Jumat, 22 Oktober 2021 08:39

Ilustrasi
Ilustrasi

Warga Pendatang di Jayapura Difitnah hingga Diserang, Kerukunan Keluarga Sulawesi Selatan Ikut Damaikan

Warga KKSS di Papua, ikut membantu mendamaikan warga pendatang yang diserang warga asli di Papua. Berawal dari fitnah seorang provokator.

JAYAPURA, BUKAMATA - Rabu, 20 Oktober 2021. Malam itu, pukul 21.20 WIT, suasana mencekam. Sebuan kios milik Ramli diserang. Mengakibatkan kerusakan pada tempat jualan warga pendatang itu.

Kapolresta Jayapura Kombes Gustav R Urbinas menegaskan, kerusuhan ini tak mewakili suku. Berawal dari kecelakaan lalu lintas seorang warga yang berdomisili di belakang Mal Ramayana ,Jayapura.

Lalu, dia dibawa ke kios milik Ramli. Di sana, warga yang kecelakaan lalu lintas itu dirawat. Lukanya diobati oleh pemilik kios.

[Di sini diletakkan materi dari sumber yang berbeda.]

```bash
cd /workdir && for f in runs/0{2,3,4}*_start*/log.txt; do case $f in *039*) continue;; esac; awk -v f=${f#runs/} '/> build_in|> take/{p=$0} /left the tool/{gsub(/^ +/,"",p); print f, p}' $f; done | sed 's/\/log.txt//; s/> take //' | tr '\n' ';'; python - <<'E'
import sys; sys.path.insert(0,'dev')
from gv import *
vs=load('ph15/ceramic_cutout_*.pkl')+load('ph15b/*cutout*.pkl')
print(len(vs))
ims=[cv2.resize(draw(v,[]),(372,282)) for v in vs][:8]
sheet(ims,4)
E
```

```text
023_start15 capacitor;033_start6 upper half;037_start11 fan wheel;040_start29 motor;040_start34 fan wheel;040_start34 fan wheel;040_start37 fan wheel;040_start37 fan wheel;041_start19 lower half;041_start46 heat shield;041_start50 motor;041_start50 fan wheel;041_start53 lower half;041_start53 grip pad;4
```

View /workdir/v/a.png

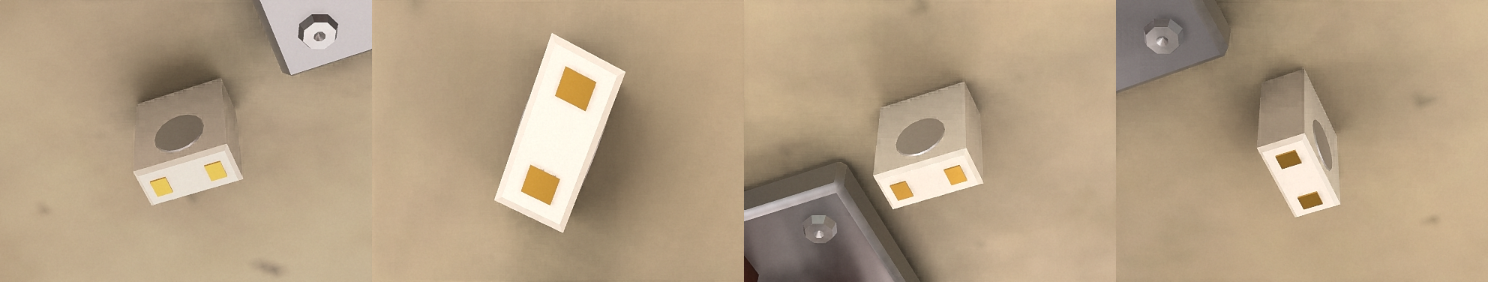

Namun, saat pulang ke rumahnya, dia menyampaikan kepada warga di sekitar rumahnya, kalau dia dikeroyok. Emosi warga setempat terpicu. Mereka lalu menyerang kios milik Ramli.

Lemparan batu dan panah menerjang kios. Warga pemilik kios setempat melakukan perlawanan. Akhirnya bentrokan tak terhindarkan. Ada tiga orang terluka. Anak pemilik kios terkena panah pada lengan dan dilarikan ke RS Al Hamadi. Dua warga penyerang juga terluka dan dirawat di RS Bhayangkara.

"Mereka terkena panah di lengan, sudah dilakukan operasi ringan, dan dua warga ini sedang beristirahat di RS Bhayangkara," terang Kombes Gustav.

Untuk mencegah hal-hal yang tak diinginkan, Polrestas Jayapura menggandeng Kerukunan Keluarga Sulawesi Selatan (KKSS) Papua, juga Paguyuban Gotawa, untuk mendamaikan pihak yang bertikai. Mediasi dilakukan di Polsek Abepura, dipimpin Kapolresta Jayapura Kombes Gustav, didampingi Kapolsek Abepura AKP Lintong Simanjuntak.

Ada juga pengurus KKSS Provinsi Papua, Darwis Massi, serta Ketua Paguyuban Gotawa, J Dg Silla. Pemilik kios, Ramli, juga hadir.

"Dari hasil mediasi yang kami lakukan ada beberapa poin yang disepakati. Intinya, kedua belah pihak sepakat berdamai dan ganti rugi serta menjamin keamanan masing-masing warganya untuk tidak akan melakukan hal-hal yang melanggar hukum di luar permasalahan ini, dan kedua belah pihak berjanji tidak akan saling dendam, saling mengganggu atau bermusuhan," papar Kombes Gustav.

Poin kesepakatan damai tersebut dicantumkan dalam surat pernyataan. Kedua belah pihak juga menandatangani surat pernyataan tersebut.